Universiteiten en hogescholen hanteren strenge regels voor het nakijken van tentamens en andere toetsen. Maar voor het begeleiden scripties is dit nauwelijks het geval.

REGLEMENTEN

In de reglementen van de vier grootste hoger onderwijsinstellingen, de Universiteit van Amsterdam, de Hogeschool van Amsterdam, de Universiteit Utrecht en Fontys hogescholen, blijkt de scriptiebegeleiding niet tot nauwelijks te worden genoemd. Er zijn wel duidelijke regels voor het aantal betrokken docenten en de eisen waaraan een afstudeerscriptie moet voldoen. Maar de begeleiding zelf wordt niet genoemd. Alleen een termijn voor de beoordeling van het eindproduct is in sommige gevallen vastgelegd. Afhankelijk van de opleiding ligt die ergens tussen de 10 en 20 werkdagen.

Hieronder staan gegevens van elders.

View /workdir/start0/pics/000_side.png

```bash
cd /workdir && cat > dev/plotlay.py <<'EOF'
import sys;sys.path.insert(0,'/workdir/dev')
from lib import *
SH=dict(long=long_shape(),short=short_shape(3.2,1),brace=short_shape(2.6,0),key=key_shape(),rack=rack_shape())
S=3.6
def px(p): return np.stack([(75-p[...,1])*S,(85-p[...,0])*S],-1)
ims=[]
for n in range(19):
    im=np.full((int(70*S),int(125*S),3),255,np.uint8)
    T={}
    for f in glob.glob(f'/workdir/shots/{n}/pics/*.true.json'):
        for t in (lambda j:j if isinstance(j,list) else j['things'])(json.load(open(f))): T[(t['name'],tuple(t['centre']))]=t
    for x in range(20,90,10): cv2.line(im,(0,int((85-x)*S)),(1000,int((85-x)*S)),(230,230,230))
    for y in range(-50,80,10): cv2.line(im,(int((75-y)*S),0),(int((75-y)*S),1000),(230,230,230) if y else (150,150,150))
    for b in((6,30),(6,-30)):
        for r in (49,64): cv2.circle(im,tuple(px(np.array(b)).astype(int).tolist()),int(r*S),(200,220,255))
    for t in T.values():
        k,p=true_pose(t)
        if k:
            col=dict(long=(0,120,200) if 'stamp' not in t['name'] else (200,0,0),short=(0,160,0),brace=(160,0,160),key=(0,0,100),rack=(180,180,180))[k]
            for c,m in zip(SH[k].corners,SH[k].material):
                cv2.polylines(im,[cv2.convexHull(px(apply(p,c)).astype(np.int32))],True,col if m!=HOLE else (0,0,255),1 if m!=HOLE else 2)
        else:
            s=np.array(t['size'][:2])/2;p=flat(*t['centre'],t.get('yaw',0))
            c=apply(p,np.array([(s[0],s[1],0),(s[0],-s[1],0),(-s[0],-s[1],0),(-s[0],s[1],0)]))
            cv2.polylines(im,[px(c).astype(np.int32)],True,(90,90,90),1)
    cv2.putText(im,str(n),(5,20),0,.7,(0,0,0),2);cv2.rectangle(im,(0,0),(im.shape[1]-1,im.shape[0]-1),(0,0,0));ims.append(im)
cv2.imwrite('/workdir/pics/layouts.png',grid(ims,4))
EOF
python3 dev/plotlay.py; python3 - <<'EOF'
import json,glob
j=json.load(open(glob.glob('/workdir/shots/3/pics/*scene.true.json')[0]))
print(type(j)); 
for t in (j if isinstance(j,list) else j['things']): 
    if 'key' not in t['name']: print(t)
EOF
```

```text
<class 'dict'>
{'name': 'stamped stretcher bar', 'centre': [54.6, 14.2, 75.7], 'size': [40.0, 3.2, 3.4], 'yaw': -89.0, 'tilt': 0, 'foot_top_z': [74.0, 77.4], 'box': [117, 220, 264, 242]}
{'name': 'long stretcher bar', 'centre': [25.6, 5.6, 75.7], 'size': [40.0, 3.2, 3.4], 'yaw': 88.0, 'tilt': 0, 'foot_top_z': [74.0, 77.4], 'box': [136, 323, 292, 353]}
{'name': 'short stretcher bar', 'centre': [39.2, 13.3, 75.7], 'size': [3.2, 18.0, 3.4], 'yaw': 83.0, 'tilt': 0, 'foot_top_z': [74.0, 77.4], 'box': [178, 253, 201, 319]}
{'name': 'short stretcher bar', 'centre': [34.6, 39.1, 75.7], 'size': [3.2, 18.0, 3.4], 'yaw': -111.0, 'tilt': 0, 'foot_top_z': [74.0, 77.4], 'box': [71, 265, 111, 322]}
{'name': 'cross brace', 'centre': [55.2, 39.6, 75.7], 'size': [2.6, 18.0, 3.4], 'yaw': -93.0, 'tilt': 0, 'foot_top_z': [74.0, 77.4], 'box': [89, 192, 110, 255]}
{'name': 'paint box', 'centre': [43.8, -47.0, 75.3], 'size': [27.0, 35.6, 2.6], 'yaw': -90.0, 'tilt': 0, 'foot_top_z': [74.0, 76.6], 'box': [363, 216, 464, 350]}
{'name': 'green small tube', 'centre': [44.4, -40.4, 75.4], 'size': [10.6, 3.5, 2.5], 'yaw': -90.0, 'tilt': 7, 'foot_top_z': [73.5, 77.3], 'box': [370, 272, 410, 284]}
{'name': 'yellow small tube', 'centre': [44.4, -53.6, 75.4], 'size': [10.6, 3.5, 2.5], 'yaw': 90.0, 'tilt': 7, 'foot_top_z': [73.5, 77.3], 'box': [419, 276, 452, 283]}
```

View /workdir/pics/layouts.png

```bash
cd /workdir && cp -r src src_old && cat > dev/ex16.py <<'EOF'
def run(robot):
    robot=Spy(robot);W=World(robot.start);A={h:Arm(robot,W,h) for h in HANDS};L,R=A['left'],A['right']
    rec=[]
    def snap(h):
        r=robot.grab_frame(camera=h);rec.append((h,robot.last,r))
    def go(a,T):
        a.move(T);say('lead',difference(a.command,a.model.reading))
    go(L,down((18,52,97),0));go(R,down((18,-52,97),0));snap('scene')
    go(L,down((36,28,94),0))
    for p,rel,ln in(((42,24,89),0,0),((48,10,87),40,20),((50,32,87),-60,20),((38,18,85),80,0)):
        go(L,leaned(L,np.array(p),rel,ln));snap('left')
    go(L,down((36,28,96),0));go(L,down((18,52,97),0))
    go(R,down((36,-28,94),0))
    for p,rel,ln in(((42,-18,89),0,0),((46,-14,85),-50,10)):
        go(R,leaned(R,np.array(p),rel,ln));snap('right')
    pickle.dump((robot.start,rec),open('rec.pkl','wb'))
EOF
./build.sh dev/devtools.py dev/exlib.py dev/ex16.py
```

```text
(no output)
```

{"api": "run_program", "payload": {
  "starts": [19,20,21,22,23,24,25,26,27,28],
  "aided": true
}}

Opleidingen en docenten hebben daarom grote vrijheid bij het begeleiden van afstuderende studenten. Want niet alleen de beoordeling van het eindresultaat is belangrijk, ook het tussentijds beoordelen van hoofdstukken, onderzoeksvragen en verslagen is van groot belang. Studenten zijn daarbij overgeleverd aan de goede wil, en belangrijker de agenda van hun docent. De kwaliteit van de begeleiding en het tempo waarin dit gebeurt, verschilt daarom enorm.